Penalty, External Audit Requirements for False Statement in Export Matter
A California company and its CEO have been assessed a $221,000 civil penalty by the Bureau of Industry and Security to settle a claim that they violated the Export Administration Regulations. BIS is also requiring these two entities to ensure that an unaffiliated third-party consultant with expertise in U.S. export control laws completes two audits of the company’s export controls compliance program.
According to BIS, the bureau’s Office of Export Enforcement had notified the company that a prior shipment of aircraft parts to one customer had been detained for further investigation while the company was in ongoing discussions with OEE about its export business with that customer. To replace some of those detained parts, which are subject to the Export Administration Regulations and designated EAR99, the company arranged to export the parts to another customer and then deliver them to the original customer in China.
In connection with this scheme the company submitted (through a freight forwarder) electronic export information that falsely identified the ultimate consignee of the exported goods and deliberately did not inform OEE of this shipment during a subsequent meeting.
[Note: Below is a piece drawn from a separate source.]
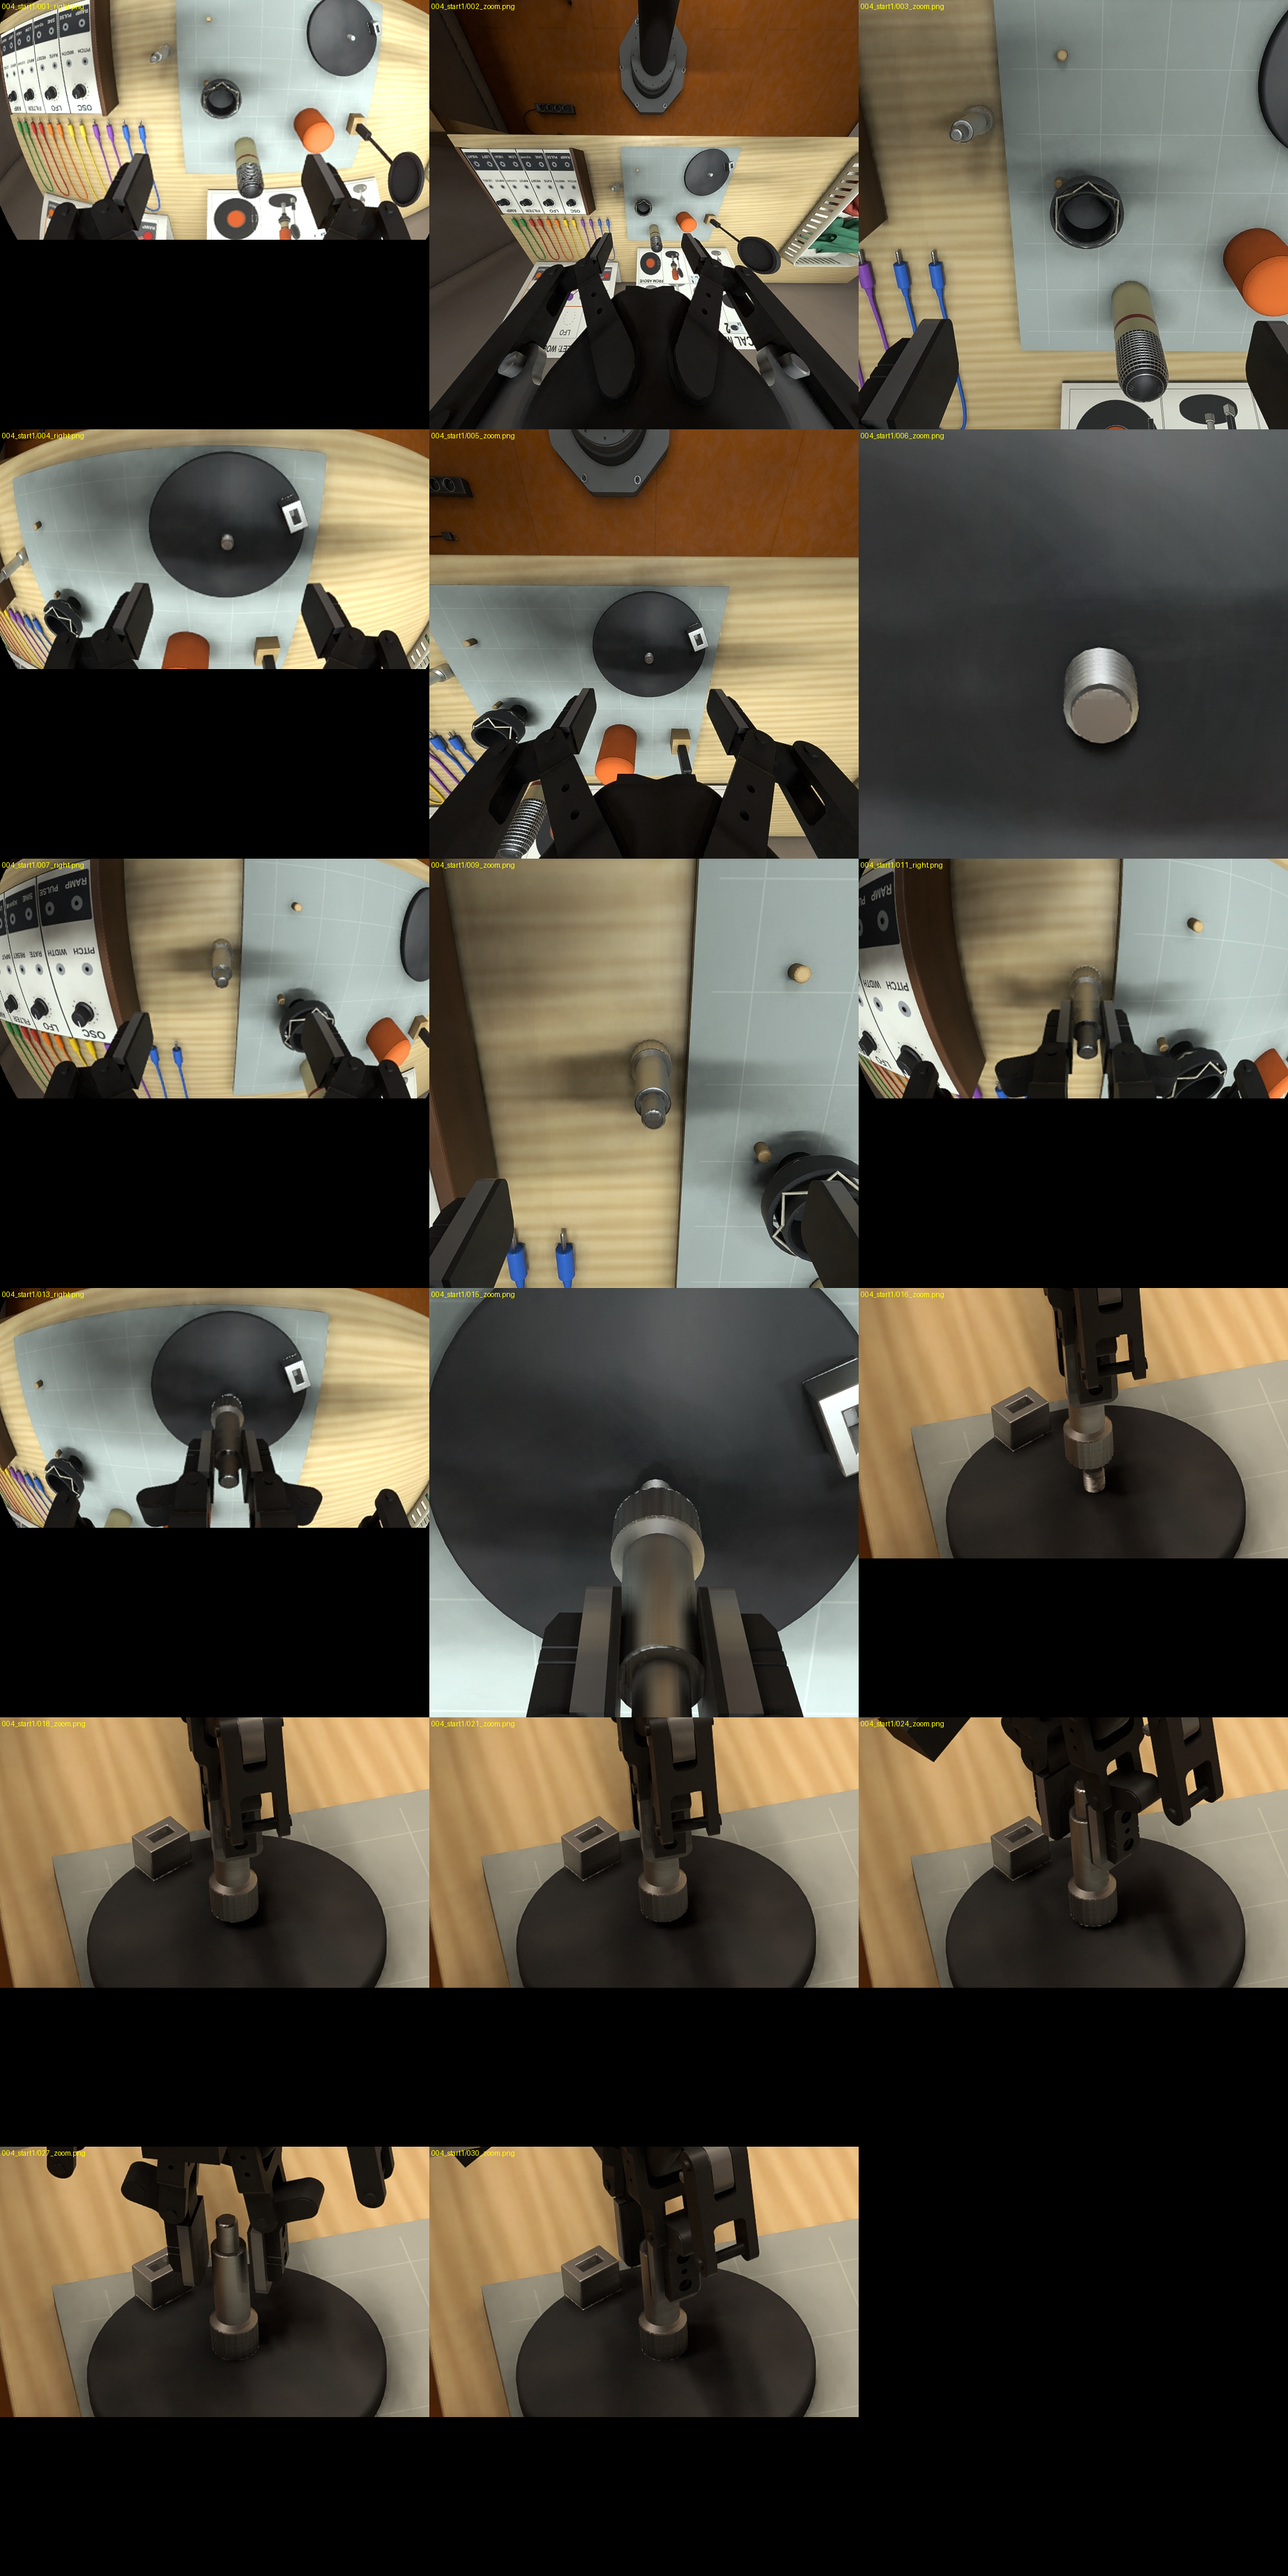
Further, BIS states, the company declared the value of the parts to be significantly below their true value.
BIS is suspending $181,000 of the civil penalty for four years, and will waive it thereafter, provided that the company and its CEO (a) timely pay the remaining $40,000, complete the required audits, and submit the audit results and (b) commit no further export violations during that time. BIS is also suspending a denial of export privileges subject to the same conditions.